While they haven’t corroborated them, US and NATO officials said they have no reason to believe the reports are not true. The US has obtained some intelligence that could eventually help them make a clear determination, the Wall Street Journal reported.
Russian President Vladimir Putin visited North Korea for the first time in 24 years in June, when he and Kim signed a so-called “comprehensive strategic partnership pact” with a clause similar to Article 5 of NATO, which states that an attack on one member is an attack on all.
The talks in Brussels come as Ukrainian forces struggle to hold off better-equipped Russian forces, especially in the eastern Donetsk region where they are gradually being pushed back.
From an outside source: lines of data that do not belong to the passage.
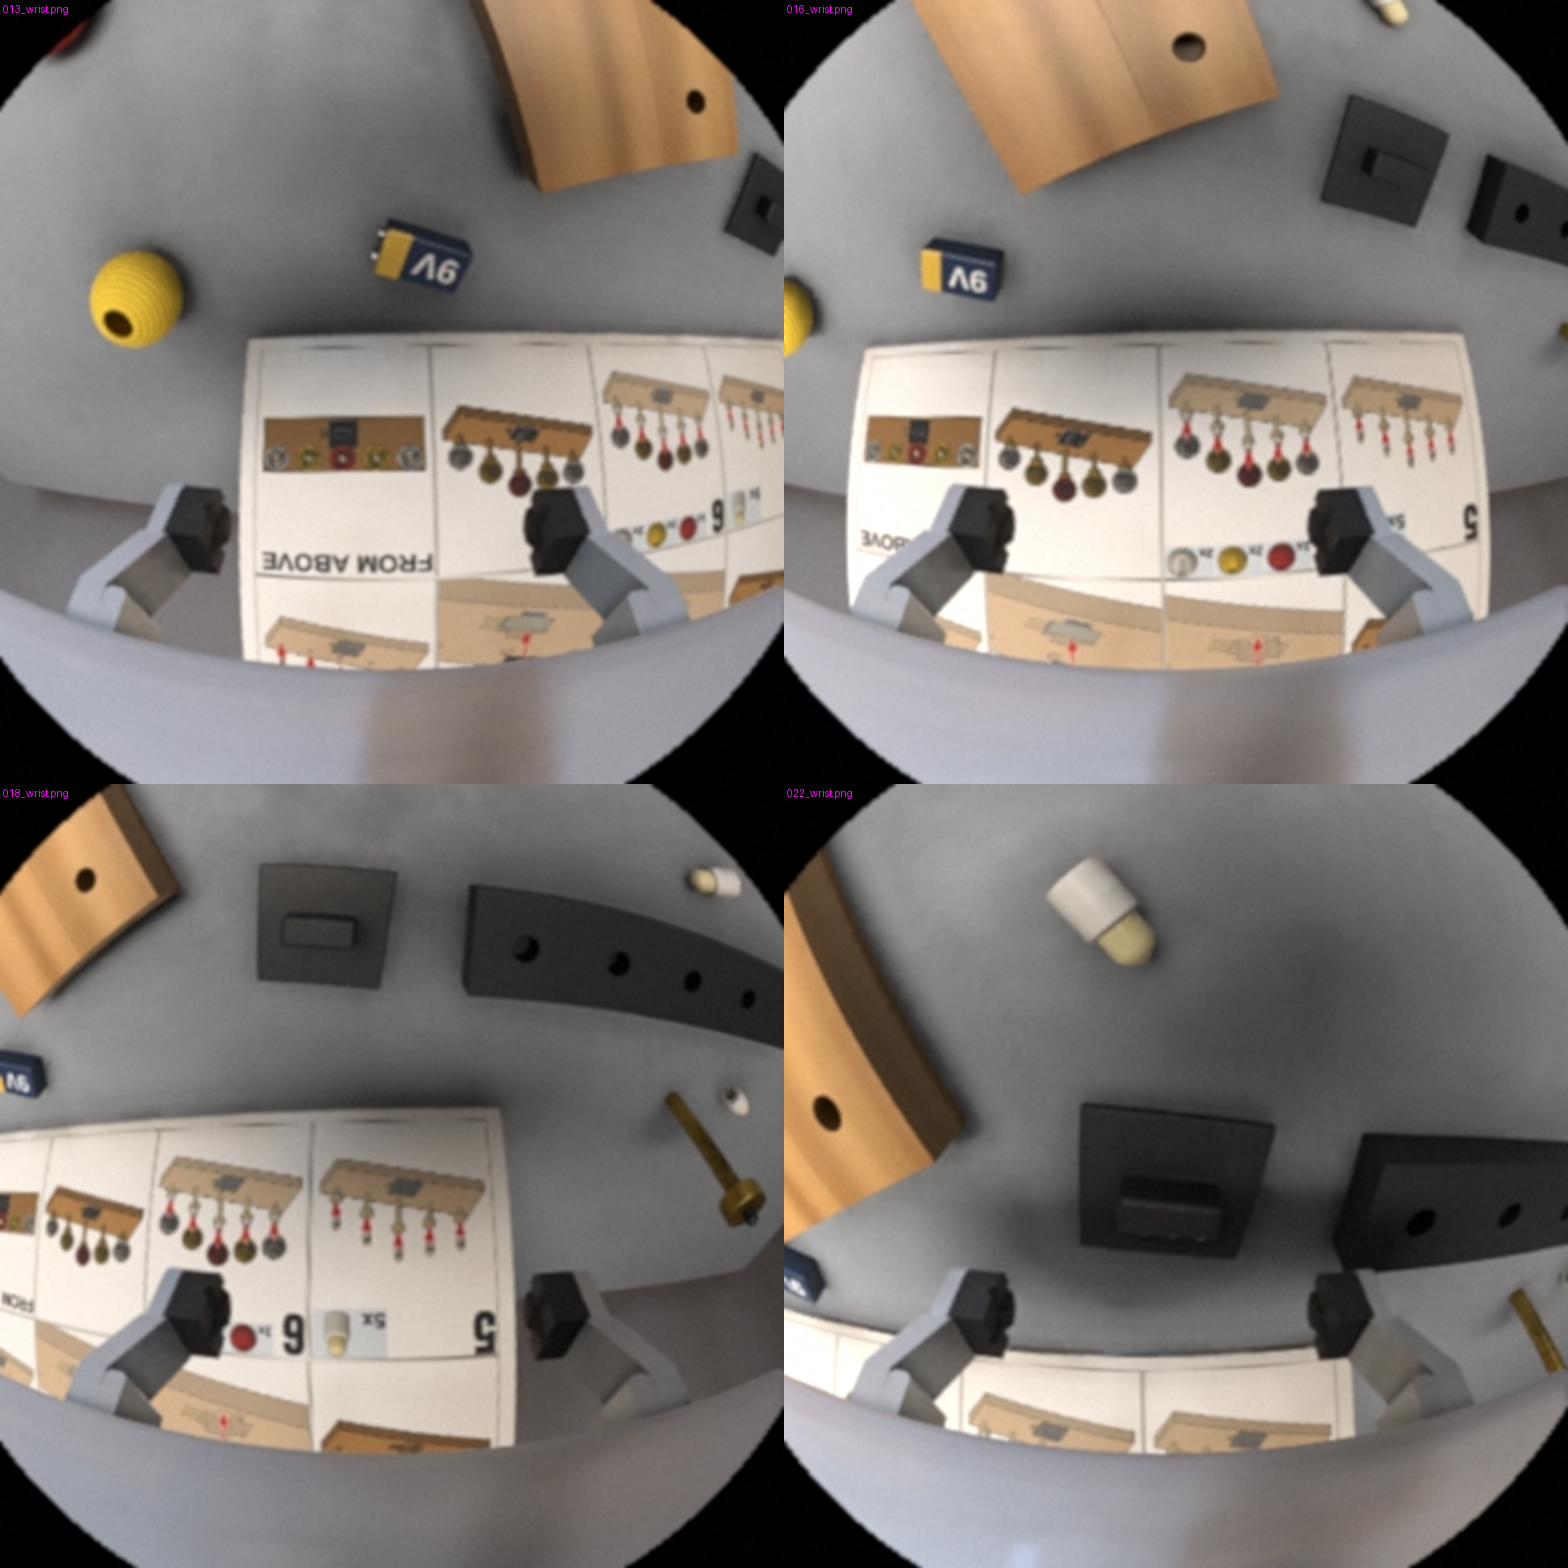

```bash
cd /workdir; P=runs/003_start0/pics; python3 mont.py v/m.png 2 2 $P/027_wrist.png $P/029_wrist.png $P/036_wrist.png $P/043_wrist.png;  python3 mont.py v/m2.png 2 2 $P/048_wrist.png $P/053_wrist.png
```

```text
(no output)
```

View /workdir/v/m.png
Kyiv is surviving with Western help, but Ukraine says it is coming too slowly.
Rutte said Zelensky could rest “absolutely assured” that the 32-member alliance was united in making sure that, collectively, they would do “whatever is needed to make sure that Ukraine can prevail”.
“Putin will not get his way,” he said while reiterating that Ukraine’s place was among NATO’s ranks, without saying when it might join officially.
He said the war in Ukraine had shown that instability in Europe could have far-reaching consequences around the world.
“Countries thousands of miles away – as far away as Iran, China and even North Korea – can become security spoilers in our own backyard,” he said. “Our world is closely linked – and so is our security.”
Australia’s Defence Industry Minister Pat Conroy, who formally announced the government was gifting 49 retiring M1 Abrams tanks to Kyiv while in Brussels, said the action was not just about supporting Ukraine, but about the signal it sent to the rest of the world.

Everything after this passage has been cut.